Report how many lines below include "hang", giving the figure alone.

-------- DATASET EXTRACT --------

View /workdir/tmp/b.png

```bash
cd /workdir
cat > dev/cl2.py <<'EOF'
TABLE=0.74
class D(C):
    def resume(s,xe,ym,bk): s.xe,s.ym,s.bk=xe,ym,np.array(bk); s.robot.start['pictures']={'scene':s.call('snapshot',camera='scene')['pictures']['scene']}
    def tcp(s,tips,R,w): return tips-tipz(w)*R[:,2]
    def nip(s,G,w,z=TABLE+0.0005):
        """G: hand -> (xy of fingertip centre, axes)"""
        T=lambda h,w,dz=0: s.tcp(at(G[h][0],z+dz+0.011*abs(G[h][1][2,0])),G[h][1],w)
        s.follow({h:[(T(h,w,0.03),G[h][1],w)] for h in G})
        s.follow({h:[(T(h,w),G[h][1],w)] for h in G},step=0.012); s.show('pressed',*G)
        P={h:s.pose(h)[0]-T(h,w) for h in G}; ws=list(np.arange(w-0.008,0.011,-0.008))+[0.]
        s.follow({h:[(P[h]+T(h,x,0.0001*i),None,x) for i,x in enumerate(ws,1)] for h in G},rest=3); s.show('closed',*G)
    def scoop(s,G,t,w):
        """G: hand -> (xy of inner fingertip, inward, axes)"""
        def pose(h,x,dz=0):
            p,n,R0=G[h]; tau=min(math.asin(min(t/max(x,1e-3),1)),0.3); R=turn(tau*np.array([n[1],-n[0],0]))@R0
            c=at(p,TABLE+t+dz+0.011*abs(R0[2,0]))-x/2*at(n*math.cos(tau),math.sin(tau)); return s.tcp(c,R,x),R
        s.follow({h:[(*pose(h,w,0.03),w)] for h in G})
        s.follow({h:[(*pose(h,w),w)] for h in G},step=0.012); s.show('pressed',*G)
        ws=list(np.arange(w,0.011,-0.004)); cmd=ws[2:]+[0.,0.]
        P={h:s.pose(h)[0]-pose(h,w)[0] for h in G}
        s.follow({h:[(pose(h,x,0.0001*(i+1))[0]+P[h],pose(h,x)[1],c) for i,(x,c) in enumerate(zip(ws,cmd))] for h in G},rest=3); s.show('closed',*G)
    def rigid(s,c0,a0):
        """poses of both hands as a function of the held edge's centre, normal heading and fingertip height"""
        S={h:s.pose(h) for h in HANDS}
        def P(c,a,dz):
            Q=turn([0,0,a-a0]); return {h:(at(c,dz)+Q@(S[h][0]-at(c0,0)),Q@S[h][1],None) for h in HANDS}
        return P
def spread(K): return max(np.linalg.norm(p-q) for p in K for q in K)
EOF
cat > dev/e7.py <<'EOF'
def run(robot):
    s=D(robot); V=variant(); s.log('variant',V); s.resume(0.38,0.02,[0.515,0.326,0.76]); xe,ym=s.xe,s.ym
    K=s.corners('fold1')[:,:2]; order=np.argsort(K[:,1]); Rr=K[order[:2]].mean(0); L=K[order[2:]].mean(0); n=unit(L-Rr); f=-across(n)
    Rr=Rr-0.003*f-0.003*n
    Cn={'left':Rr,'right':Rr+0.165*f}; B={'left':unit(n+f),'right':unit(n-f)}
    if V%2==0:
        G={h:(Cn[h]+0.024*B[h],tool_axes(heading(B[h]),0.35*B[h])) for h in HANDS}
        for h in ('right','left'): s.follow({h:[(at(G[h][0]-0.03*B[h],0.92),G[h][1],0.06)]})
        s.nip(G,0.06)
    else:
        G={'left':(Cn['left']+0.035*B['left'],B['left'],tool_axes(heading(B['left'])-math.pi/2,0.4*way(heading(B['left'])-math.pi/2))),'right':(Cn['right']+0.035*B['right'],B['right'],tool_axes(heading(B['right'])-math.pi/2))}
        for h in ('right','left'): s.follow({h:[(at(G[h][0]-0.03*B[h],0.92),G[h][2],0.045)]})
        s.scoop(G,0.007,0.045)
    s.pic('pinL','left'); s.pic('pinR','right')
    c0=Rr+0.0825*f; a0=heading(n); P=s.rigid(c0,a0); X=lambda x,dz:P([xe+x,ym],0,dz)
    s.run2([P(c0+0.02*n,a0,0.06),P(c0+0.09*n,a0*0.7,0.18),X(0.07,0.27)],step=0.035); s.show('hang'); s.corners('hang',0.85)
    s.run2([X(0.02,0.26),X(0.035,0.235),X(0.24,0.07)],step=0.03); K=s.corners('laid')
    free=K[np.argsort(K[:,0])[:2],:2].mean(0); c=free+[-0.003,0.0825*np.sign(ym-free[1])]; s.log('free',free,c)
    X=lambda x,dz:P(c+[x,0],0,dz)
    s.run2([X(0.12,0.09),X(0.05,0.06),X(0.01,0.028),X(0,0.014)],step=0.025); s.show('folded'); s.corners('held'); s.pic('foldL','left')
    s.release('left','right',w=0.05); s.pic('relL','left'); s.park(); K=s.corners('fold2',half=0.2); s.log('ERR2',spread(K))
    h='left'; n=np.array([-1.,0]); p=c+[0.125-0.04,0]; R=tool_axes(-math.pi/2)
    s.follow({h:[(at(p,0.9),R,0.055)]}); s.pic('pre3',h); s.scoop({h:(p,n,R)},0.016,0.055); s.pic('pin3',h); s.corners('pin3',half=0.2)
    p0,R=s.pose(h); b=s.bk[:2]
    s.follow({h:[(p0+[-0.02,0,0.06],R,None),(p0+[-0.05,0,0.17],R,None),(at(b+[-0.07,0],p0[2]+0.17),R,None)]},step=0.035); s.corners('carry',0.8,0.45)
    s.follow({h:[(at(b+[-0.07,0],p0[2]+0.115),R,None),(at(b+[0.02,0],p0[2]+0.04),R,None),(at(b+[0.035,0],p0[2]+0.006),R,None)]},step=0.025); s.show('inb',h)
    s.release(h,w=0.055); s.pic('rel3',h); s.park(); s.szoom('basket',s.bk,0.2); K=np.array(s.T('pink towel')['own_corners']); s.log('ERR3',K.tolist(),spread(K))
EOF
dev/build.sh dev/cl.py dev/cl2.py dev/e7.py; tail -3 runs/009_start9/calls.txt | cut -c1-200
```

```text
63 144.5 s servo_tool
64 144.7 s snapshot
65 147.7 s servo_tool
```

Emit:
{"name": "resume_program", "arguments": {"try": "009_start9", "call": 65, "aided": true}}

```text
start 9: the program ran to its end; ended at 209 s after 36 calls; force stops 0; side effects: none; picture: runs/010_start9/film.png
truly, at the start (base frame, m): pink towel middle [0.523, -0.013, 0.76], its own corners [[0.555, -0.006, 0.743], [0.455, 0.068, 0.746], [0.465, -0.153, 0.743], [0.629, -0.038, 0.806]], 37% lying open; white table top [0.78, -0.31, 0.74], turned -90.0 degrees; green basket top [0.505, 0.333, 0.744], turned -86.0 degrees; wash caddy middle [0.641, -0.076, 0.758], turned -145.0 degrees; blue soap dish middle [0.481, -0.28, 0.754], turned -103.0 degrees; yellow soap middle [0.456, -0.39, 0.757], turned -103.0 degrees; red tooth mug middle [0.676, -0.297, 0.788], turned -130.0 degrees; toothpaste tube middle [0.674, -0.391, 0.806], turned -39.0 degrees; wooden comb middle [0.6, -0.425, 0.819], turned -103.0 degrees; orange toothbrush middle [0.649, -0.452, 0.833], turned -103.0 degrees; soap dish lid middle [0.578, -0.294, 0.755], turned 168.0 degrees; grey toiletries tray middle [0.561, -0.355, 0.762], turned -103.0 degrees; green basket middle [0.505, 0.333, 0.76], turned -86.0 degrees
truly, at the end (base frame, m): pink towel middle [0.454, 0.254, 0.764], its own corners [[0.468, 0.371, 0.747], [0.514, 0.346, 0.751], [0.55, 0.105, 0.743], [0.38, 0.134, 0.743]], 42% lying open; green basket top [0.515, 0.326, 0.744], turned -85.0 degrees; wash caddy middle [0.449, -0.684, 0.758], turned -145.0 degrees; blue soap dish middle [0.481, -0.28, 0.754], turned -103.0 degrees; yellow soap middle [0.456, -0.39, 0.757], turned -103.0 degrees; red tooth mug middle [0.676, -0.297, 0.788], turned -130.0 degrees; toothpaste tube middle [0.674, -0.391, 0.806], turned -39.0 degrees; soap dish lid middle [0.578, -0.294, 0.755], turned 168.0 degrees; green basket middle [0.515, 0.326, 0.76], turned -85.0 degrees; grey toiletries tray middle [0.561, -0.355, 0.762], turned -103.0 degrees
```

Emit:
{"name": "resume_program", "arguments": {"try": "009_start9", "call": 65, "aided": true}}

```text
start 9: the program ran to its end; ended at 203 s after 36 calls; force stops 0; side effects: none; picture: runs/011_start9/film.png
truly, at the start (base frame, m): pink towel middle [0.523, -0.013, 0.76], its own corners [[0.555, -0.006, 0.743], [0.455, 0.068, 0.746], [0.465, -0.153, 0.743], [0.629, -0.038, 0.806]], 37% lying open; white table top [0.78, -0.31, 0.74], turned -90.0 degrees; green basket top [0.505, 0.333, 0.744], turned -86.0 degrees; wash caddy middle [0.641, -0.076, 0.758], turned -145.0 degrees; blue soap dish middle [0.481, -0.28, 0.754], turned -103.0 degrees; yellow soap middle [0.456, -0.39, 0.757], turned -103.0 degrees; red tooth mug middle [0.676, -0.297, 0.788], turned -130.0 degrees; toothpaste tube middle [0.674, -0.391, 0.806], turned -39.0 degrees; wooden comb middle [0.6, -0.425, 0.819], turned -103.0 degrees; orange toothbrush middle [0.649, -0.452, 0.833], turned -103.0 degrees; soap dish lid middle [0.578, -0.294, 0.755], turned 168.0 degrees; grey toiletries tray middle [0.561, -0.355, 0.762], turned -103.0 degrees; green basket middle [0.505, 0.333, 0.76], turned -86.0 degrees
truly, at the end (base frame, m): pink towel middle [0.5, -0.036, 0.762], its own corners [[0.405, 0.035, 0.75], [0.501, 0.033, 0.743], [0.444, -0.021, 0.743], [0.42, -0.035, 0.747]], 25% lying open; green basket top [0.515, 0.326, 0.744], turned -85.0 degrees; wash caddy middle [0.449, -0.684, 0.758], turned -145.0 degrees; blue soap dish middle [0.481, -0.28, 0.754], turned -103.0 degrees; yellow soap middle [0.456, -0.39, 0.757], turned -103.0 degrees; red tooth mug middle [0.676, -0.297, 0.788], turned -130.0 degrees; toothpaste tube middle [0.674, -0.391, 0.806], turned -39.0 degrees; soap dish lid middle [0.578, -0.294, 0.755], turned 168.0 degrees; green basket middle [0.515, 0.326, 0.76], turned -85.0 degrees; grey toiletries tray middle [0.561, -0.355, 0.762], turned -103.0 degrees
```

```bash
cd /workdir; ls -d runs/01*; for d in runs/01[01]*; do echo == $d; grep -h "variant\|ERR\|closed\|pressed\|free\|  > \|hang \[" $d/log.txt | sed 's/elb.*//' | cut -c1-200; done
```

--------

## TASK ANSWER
2